L’essentiel en bref :

En Suisse, les médecins sont tenus de respecter le principe d’économicité des prestations. Les honoraires d’un médecin peuvent être contrôlés par l’assurance maladie au moment où celle-ci reçoit une facture ou a posteriori en comparant les coûts moyens du praticien concerné avec ceux d’un groupe de médecins travaillant dans des conditions semblables (spécialité, zone géographique, type de clientèle). Cette méthode de contrôle est dite «méthode statistique» ou de «screening» des médecins. Lorsque des différences de coûts importantes apparaissent et que le médecin ne parvient pas à les justifier, celui-ci peut se voir refuser la rémunération de prestations effectuées voire, dans certains cas, être contraint de restituer aux assureurs les sommes encaissées à tort.

Le contrôle du respect du principe d’économicité par un médecin intervient essentiellement de deux façons: soit en amont, par le contrôle exercé par l’assureur au moment où il reçoit une facture; soit a posteriori, par l’utilisation d’une méthode consistant à comparer les coûts moyens causés par la pratique du médecin concerné avec les coûts causés par la pratique d’un groupe de comparaison composé d’autres médecins travaillant dans des conditions semblables. Cette seconde méthode vise à détecter les cas de polypragmasie, c’est-à-dire, selon la définition que donnent les tribunaux de ce terme, les cas dans lesquels un médecin remet à une caisse maladie un nombre considérable de notes d’honoraires qui sont en moyenne sensiblement plus élevées que celles d’autres médecins pratiquant dans une région et avec une clientèle semblables, alors qu’aucune circonstance particulière ne justifie la différence de coût. Si un cas de polypragmasie est identifié au moyen de cette méthode de contrôle (dite «méthode statistique» ou de «screening» des médecins), l’occasion est en principe donnée au médecin de justifier sa pratique plus coûteuse que celle de ses confrères. S’ils ne sont pas convaincus par les explications du médecin, les assureurs qui ont remboursé des prestations peuvent lui réclamer la restitution des sommes encaissées à tort, soit – pour dire les choses simplement – la différence entre le montant total des sommes encaissées et la moyenne des sommes encaissées par les médecins du groupe de comparaison.
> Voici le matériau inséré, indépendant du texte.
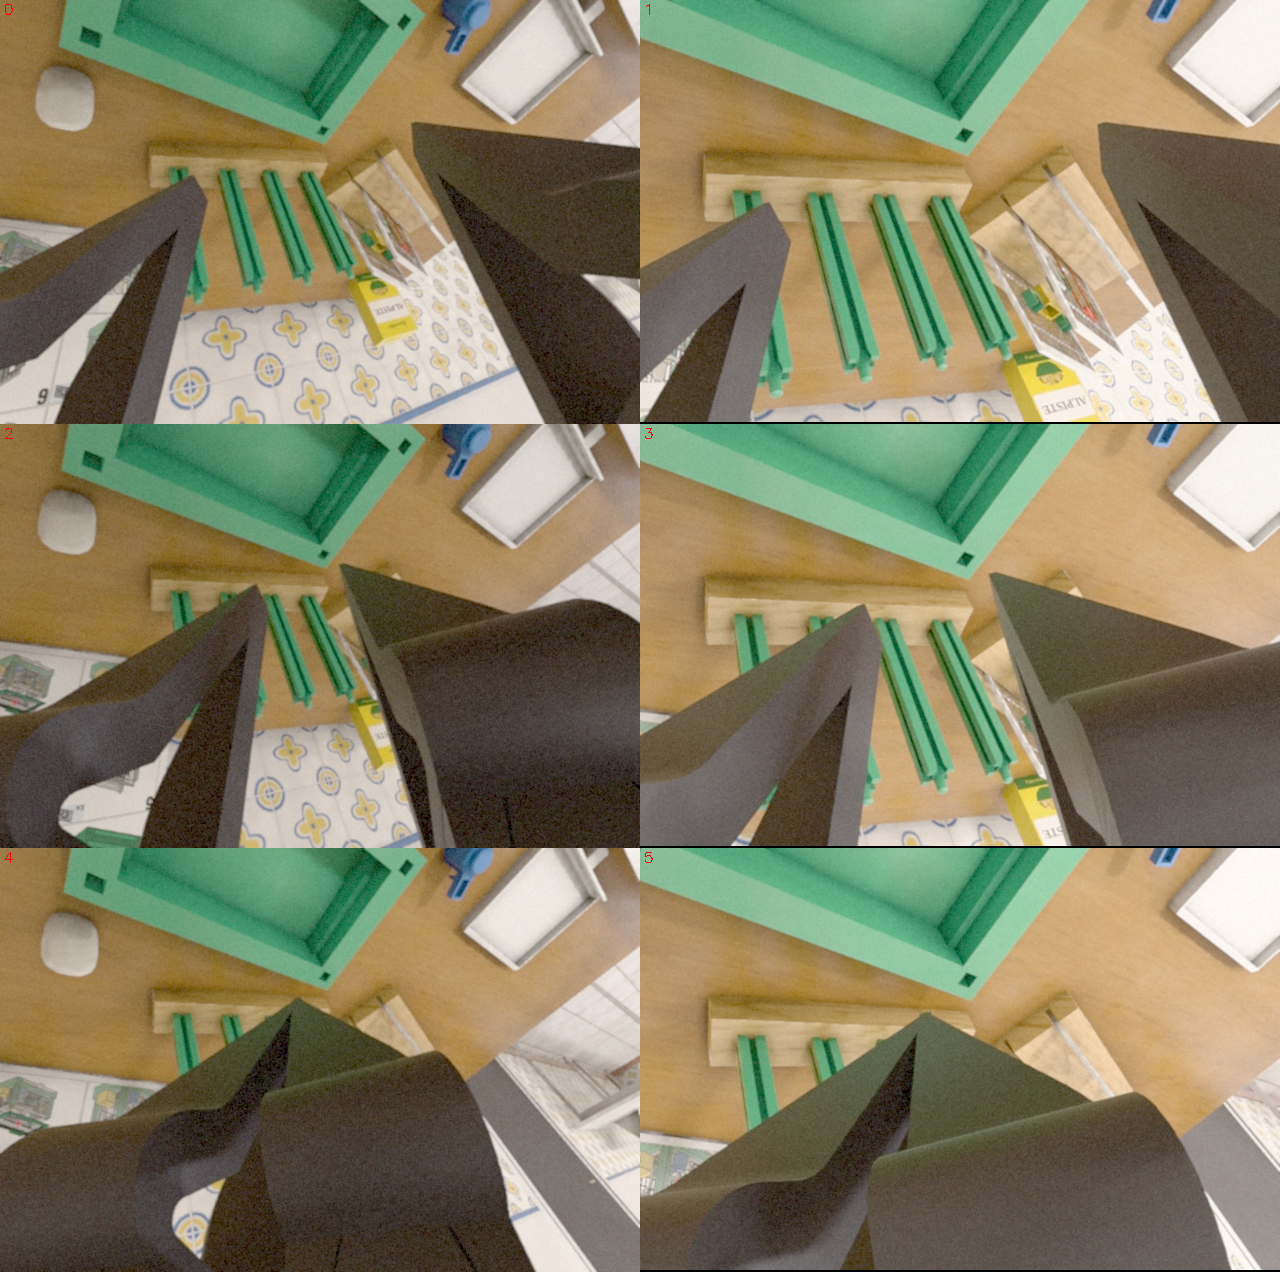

Une jurisprudence qui évolue

Les tribunaux suisses admettent depuis longtemps le recours à la méthode statistique comme moyen de preuve permettant d'établir le caractère économique ou non des traitements prodigués par un médecin donné. Le Tribunal fédéral des assurances (qui a été intégré au Tribunal fédéral en 2007) avait, en 1969 déjà, admis la valeur probante des statistiques comparatives en tant que preuve d’une situation de polypragmasie. Cette jurisprudence a été confirmée au fil des années dans de nombreuses décisions, et continue d’être appliquée aujourd’hui.

Ces dix dernières années, certaines évolutions de la jurisprudence ont toutefois permis de renforcer les droits des médecins visés par ce type de procédures et de corriger des pratiques qui n’étaient pas justifiables. En particulier, la jurisprudence admet aujourd’hui que le médecin visé par une demande en restitution a le droit d’obtenir des assureurs la liste nominative des médecins qui constituent son groupe de comparaison ainsi que leurs statistiques anonymisées, de façon à lui permettre de déterminer si les praticiens avec qui ses coûts sont comparés ont, précisément, une pratique comparable à la sienne. Bien que cela paraisse un droit élémentaire, ce n’est qu’en 2010 que le Tribunal fédéral l’a entériné. De même, il aura fallu attendre 2011 pour que le Tribunal fédéral corrige une jurisprudence antérieure pour le moins critiquable, et confirme que l’obligation de restitution ne peut englober que les coûts directement liés à la pratique du médecin (à l’exclusion des coûts dits «indirects»).

Sur le principe cependant, le Tribunal fédéral a réaffirmé encore récemment que le recours à la méthode statistique pour prouver le bien-fondé d’une demande de restitution demeure admissible, malgré les critiques fréquentes et virulentes contre le schématisme inhérent à l’usage de cette méthode. Face à des chiffres «hors normes» avancés par les assureurs, le médecin visé est réduit à devoir justifier l’écart de coûts par rapport à ses confrères en se prévalant des spécificités de sa pratique, ce qui peut parfois s’avérer difficile. S’il échoue à apporter cette preuve, il risque de voir la demande en restitution des assureurs admise.

Ainsi, chaque année, un nombre non négligeable de médecins sont condamnés par les tribunaux à restituer aux assureurs maladie des montants parfois considérables sur la (seule) base des statistiques utilisées par santésuisse.